Thursday, July 12, 2012

An Answer

Remember the question I asked yesterday? If no, go back and read that before coming back here. Read it? good. I have come up with an answer for my question. I think I will go the extra mile, and be the very best. This is not because I like work, nor is it due to wanting to be the very best. Heaven knows neither of those have been things I actively seek after. No, the reason I choose this is because I have seen the alternative.

I recall an experience from earlier this year, wherein a fellow student complained about they didn't enjoy their workload in a certain AP class, and asked when they would ever have to use the material in real life. This common complaint alone is enough to drive me over the edge. As a slight tangent, I will give my answer to this complaint as well. No, you will never use calculus in real life. you will probably never have to work with electrochemistry, nor list the rhetoric devices an author uses. A football player never has to lift weights during a game, run laps, or do push-ups. The reason behind both is the same. These classes are not going to translate directly into your job, but it's mental conditioning, mental conditioning that anybody complaining about chose to do themselves. Every time I hear this complaint, I resist the urge to go to the instigator's house and step on their plants.

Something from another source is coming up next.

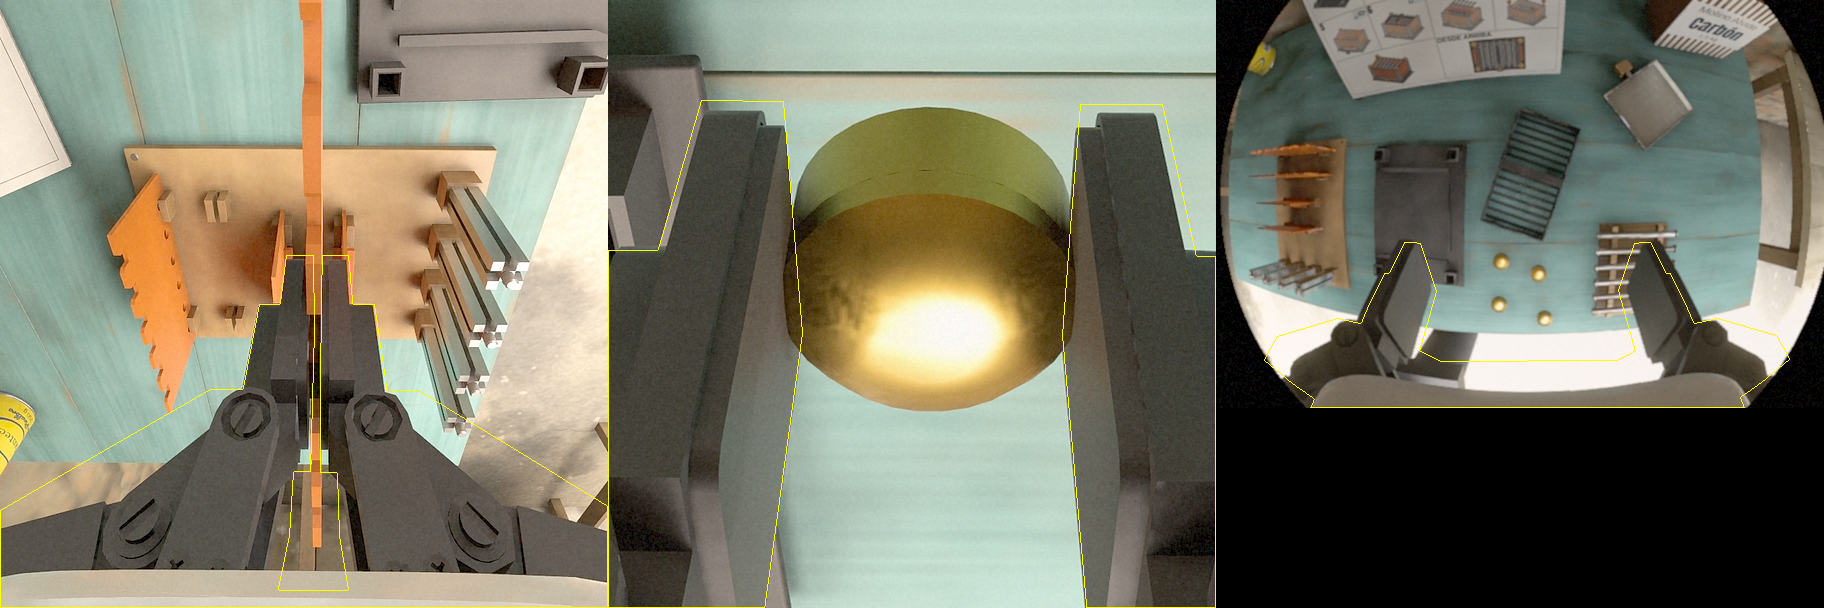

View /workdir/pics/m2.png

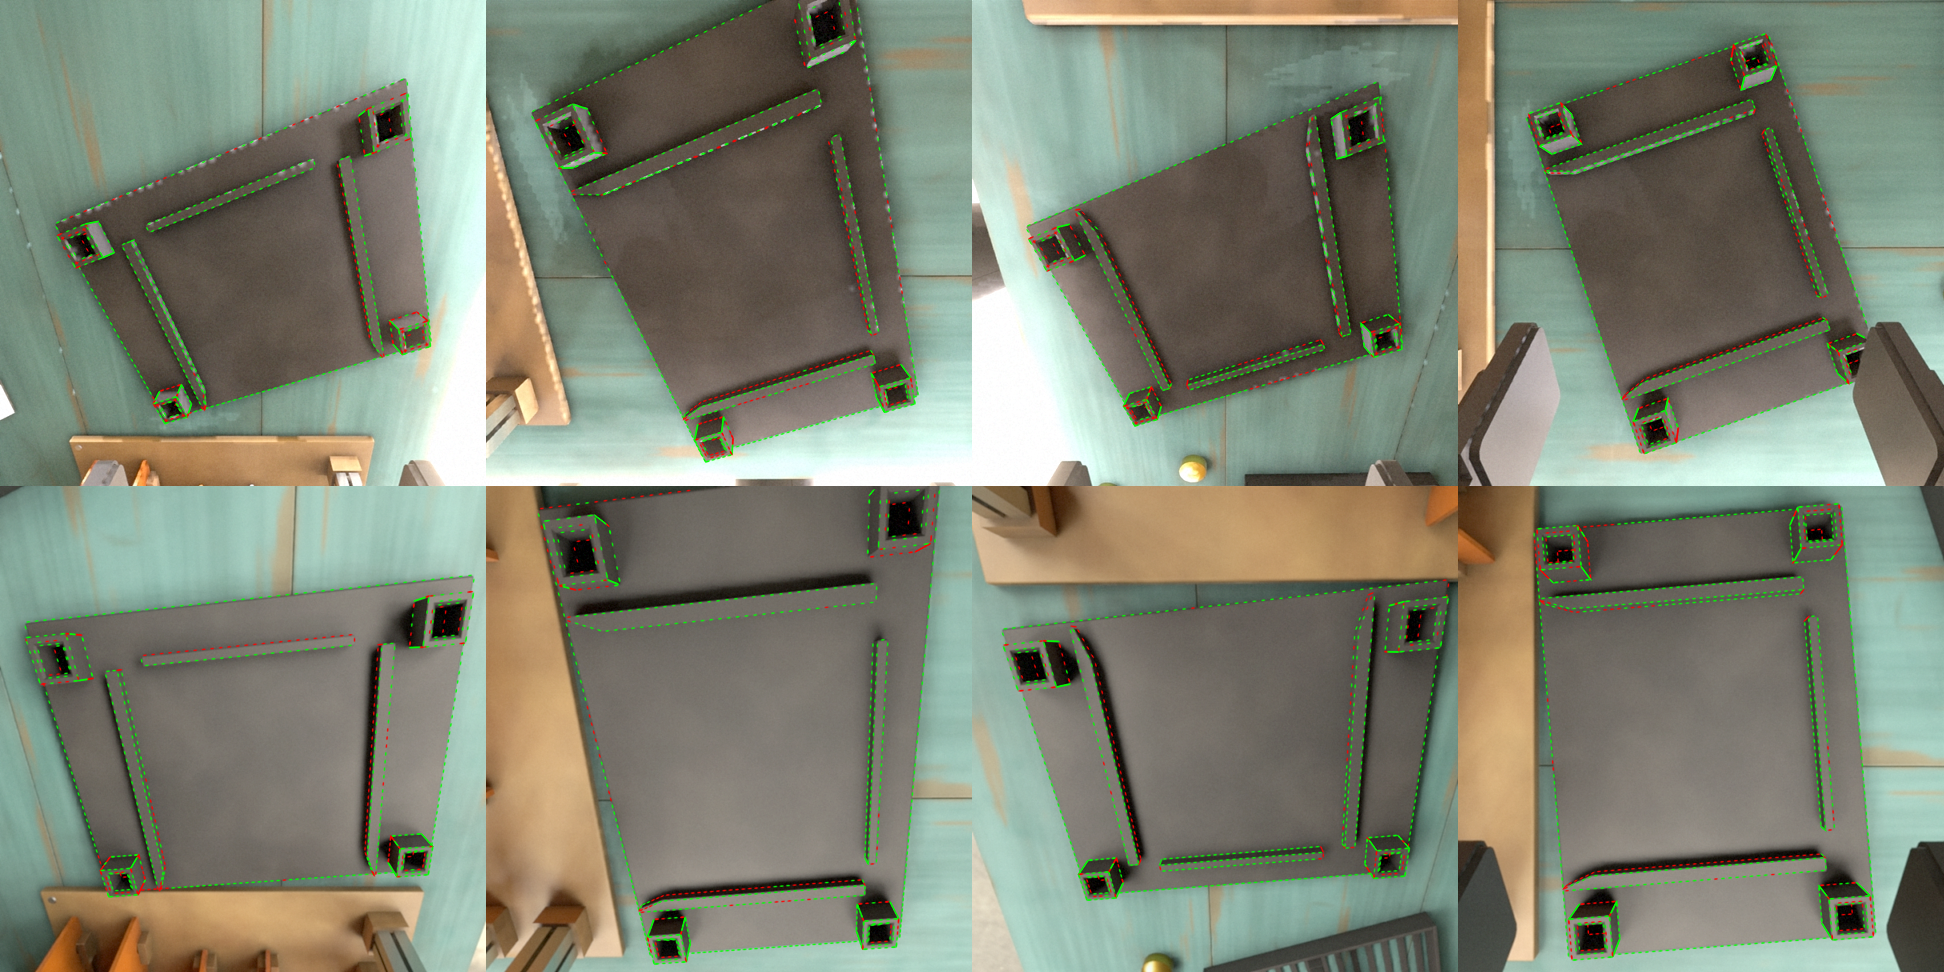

But I digress. The remainder of this fool's speech explained how he, tired of the work, was just going to "have fun" on the unit final, and not prepare in the slightest for it. He blamed the course for not being well-adjusted toward his needs, and began to criticize its ineffectiveness. It was at this point my brain had to tell my hands, "No, hands. You can't strangle people and not be held legally culpable." Again, my argument against this. I have sat within the same room as this kid for at least 4 years of our educatory lives. The straw that broke the camel's back is the way he consistently played the blame game. He couldn't perform, but it wasn't HIS fault, no. It was the fault of the teacher for yelling at him to wake up in class, or of the kid next to him who wouldn't share his notes.

The problem with sponge learning is that it works fine for a while, the minute things get hard, sponges turn their back and give up. They sit there, silently asking for the pity of everyone around them, because the big bad system is so hard to fight. I chose to become the best because I have grown to hate the alternative.